Dans les assurances, Jérôme avait un plan de carrière devant lui, puis la pandémie a sévi, révélant les failles d’un système dont il faisait partie. Les réunions en visioconférence – sans véritable teneur, comme un prétexte pour occuper le temps et justifier les salaires – l’hypocrisie réelle : « Quand j’ai entendu l’un de nos supérieurs parler non plus des contrats sur mesure, mais des « contrats rentables », là j’ai compris que je ne pouvais plus suivre cette voie. »  
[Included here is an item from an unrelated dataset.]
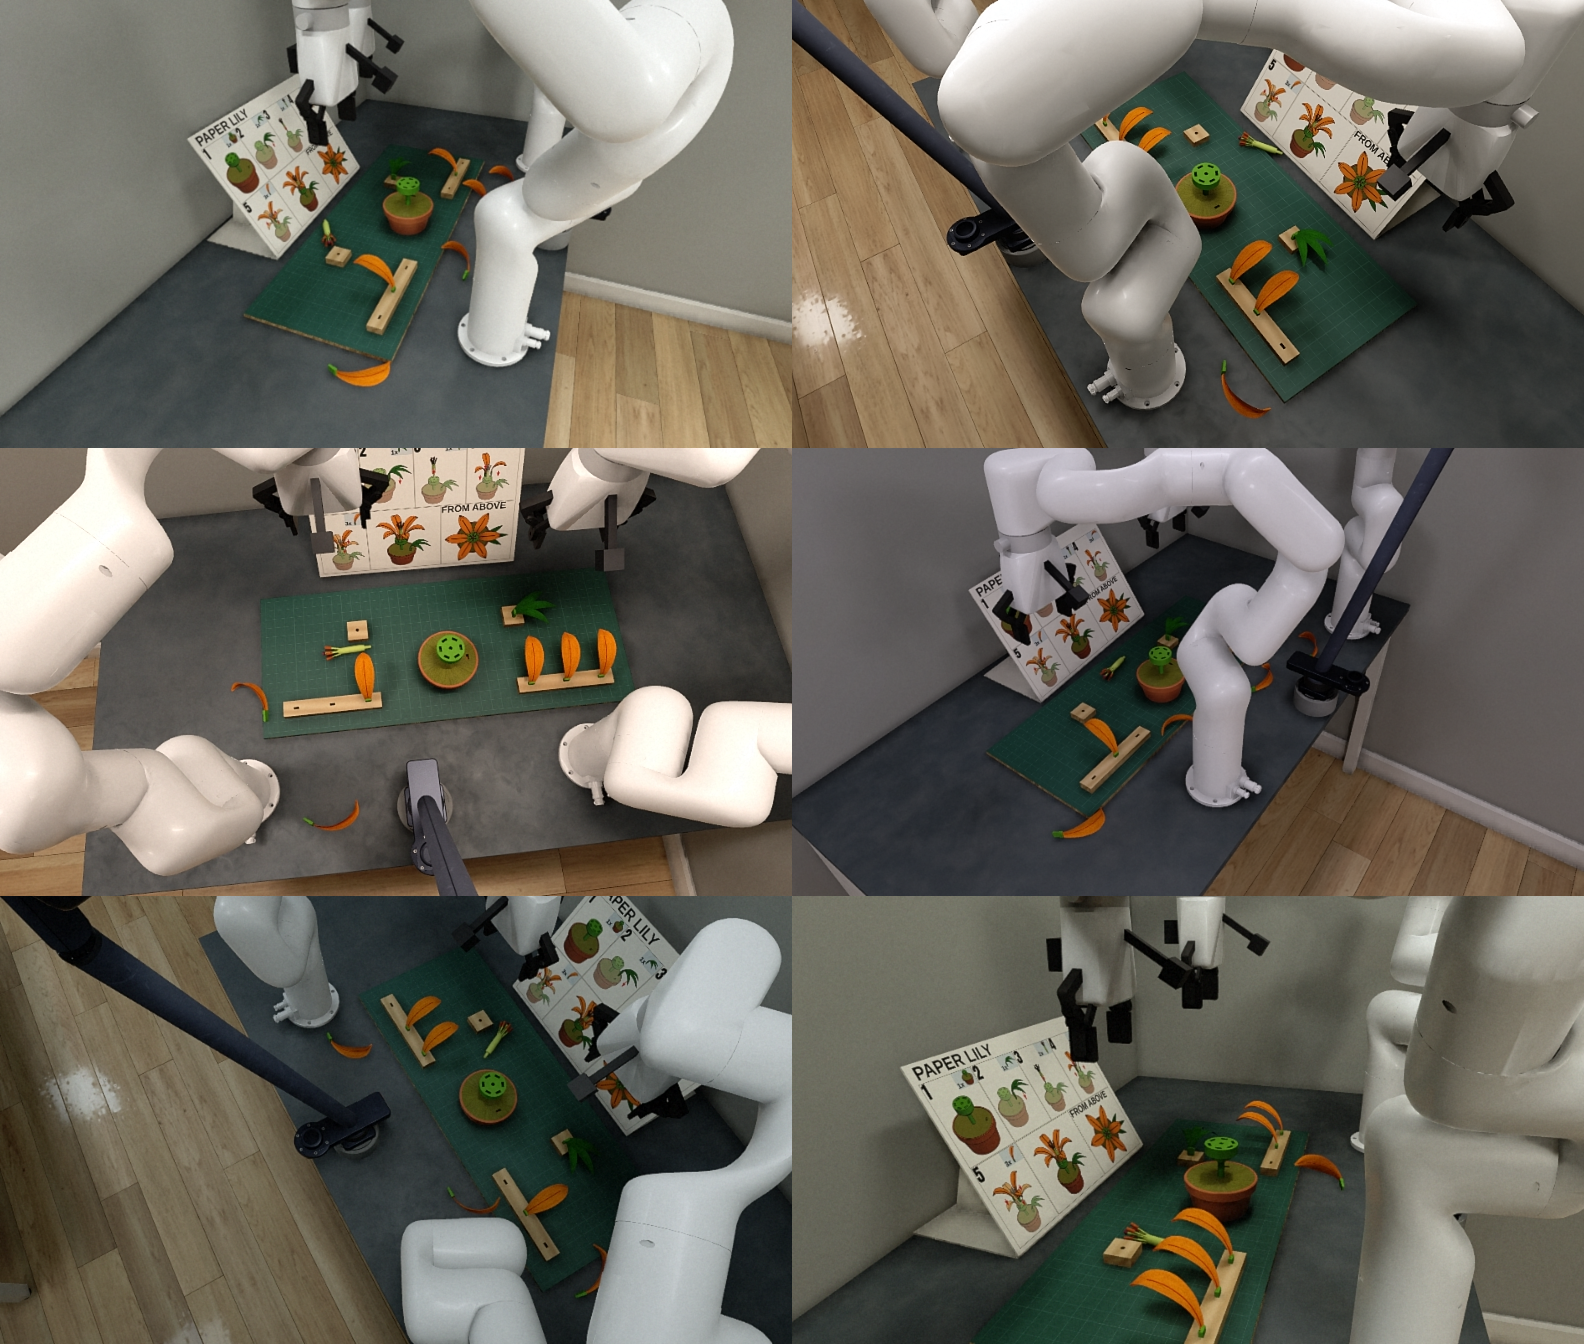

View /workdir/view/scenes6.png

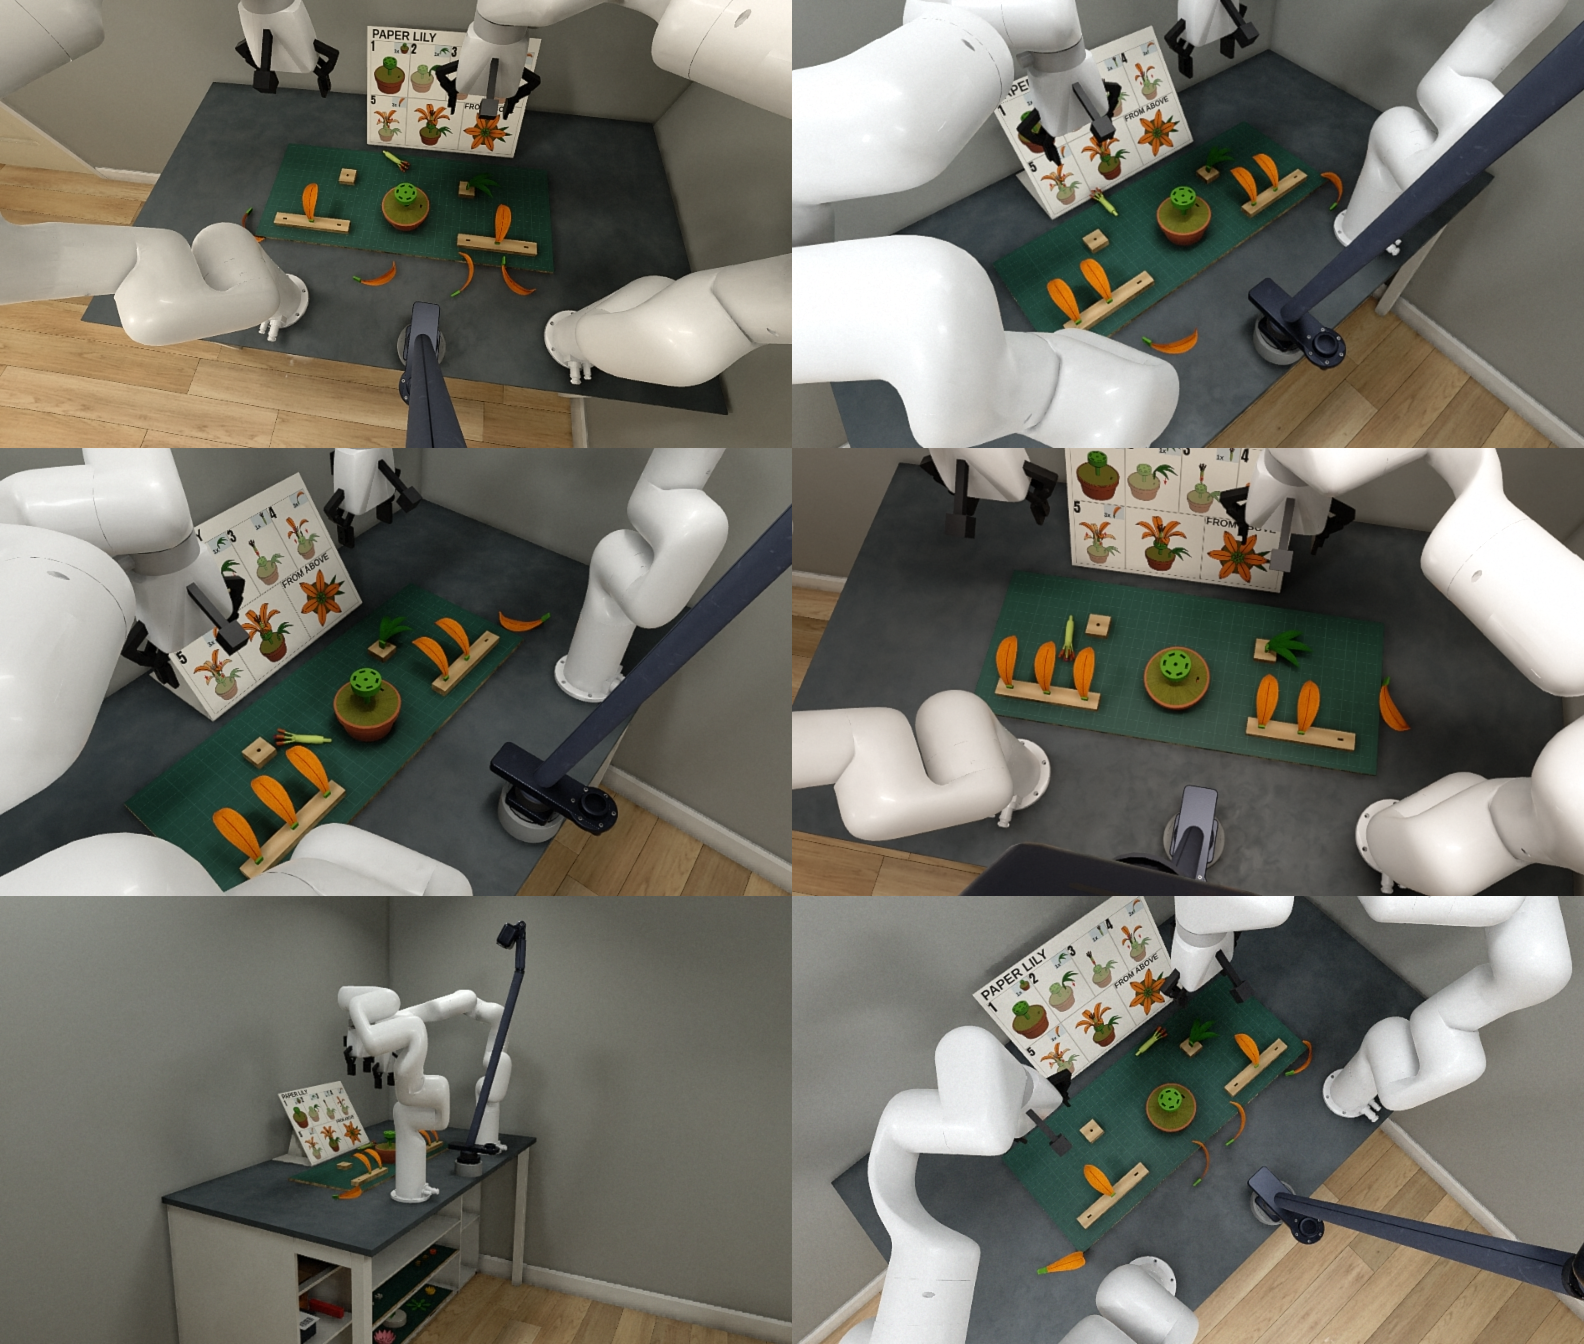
Quand il fait un bilan sur sa vie, Jérôme réalise qu’il n’a plus de besoins matériels impérieux : « Ma maison est payée, les études de mes enfants assurées, j’avais la liberté de choisir un travail qui ait un sens. »

Déclic

C’est en entendant l’émission SOS Villages sur TF1 (une aide à la relance des commerces dans les villages en zone rurale), que Jérôme a l’idée de consulter les commerces à vendre sur la région. Nous sommes en décembre 2020, il tombe sur l’annonce de Michel Hardouin.

Mon cousin avait sauté le pas il y a 15 ans en rachetant une cordonnerie à Louhans. Je suis allé le voir, il m’a conseillé de foncer : « Tu es bosseur, sérieux, et la cordonnerie est bien placée. N’hésite pas. »
Jérôme découvre le métier en binôme avec M. Hardouin, qui lui transmet son savoir : « Je pense que Michel restera jusqu’au printemps 2022.»
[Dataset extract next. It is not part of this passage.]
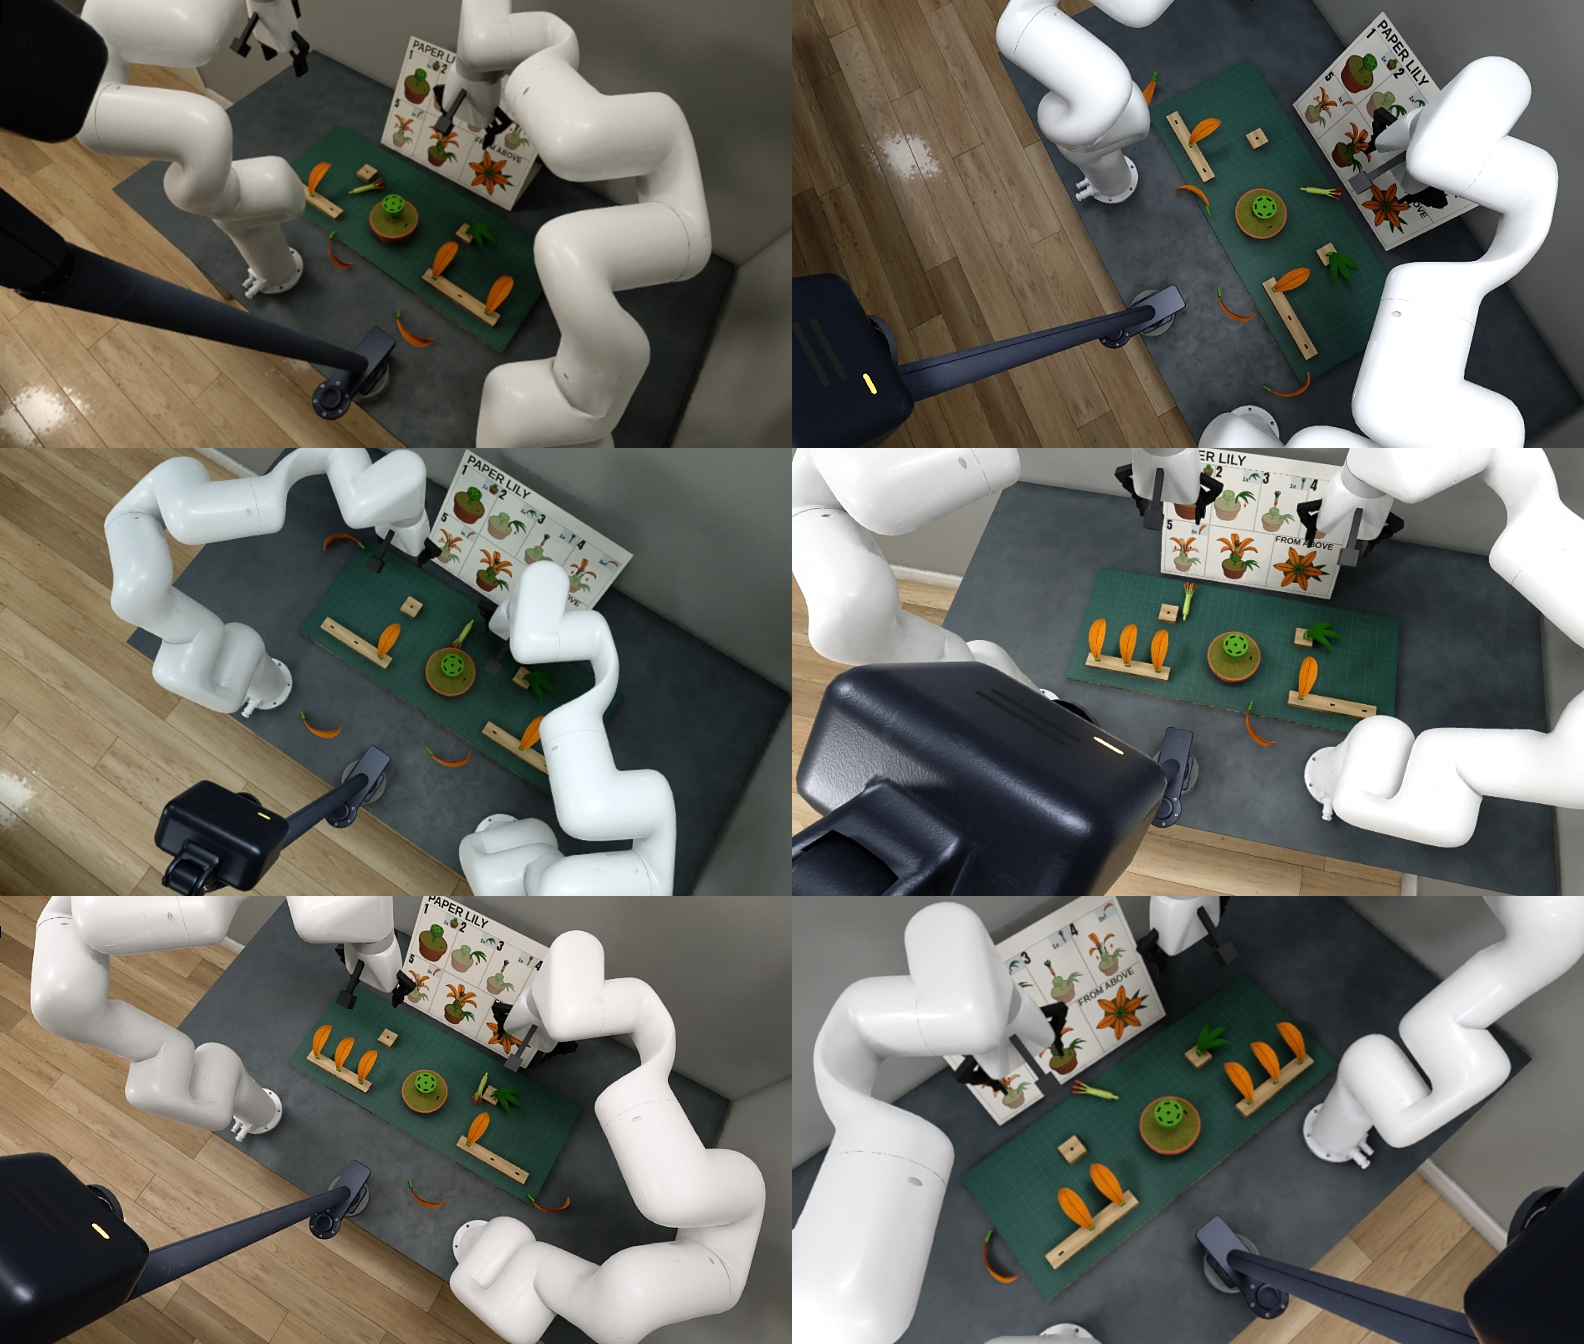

Un potentiel à développer 

Jérôme Dubois a confiance dans l’avenir de son commerce. Le sens des affaires, il l’a développé depuis 25 ans.

Le métier ne se réduit pas à la réparation des chaussures : fabrication de clés, gravure sur plaques (boites aux lettres, immatriculation, etc.), vente de maroquinerie (pantoufles françaises, ceintures, porte-feuille…) et d’autres services verront le jour prochainement.

Parmi ses projets, certains seront effectifs en fin d’année : « Je fais développer une très bonne gamme de produits d’entretien pour véhicules. J’aimerais également investir dans une machine pour l’affutage des outils. Les coiffeurs ont déjà des demandes. Peut-être que je prendrai une personne avec moi. Il y a des tonnes de choses à développer. »

Dernière chose, Jérôme : qu’aimez-vous dans ce métier ?

« Il y a, dans ce secteur, un bel état d’esprit : on n’est pas rivaux, on est confrères. Entre cordonniers, on n’hésite pas à se dépanner, à se donner des coups de main. »

Et voilà comment l’ex-cadre bancaire et en assurance a réussi à se défaire de son costume-cravate. En préférant un lien plus vrai avec les gens.